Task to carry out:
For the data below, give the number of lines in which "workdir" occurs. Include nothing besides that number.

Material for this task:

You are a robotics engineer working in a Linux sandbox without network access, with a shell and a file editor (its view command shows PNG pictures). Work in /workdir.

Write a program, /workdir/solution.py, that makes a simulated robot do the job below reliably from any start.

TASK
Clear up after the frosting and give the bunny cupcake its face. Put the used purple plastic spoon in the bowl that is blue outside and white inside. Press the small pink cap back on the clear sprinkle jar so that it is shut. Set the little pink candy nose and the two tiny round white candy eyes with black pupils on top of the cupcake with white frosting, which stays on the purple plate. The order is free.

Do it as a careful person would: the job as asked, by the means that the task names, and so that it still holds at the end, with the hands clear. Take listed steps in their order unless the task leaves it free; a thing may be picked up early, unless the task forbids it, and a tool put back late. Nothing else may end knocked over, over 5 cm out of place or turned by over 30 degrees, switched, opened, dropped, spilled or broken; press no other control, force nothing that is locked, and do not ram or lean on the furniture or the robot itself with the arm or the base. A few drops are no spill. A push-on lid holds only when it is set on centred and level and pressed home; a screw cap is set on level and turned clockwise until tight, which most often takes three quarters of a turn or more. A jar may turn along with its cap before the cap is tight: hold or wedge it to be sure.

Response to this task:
2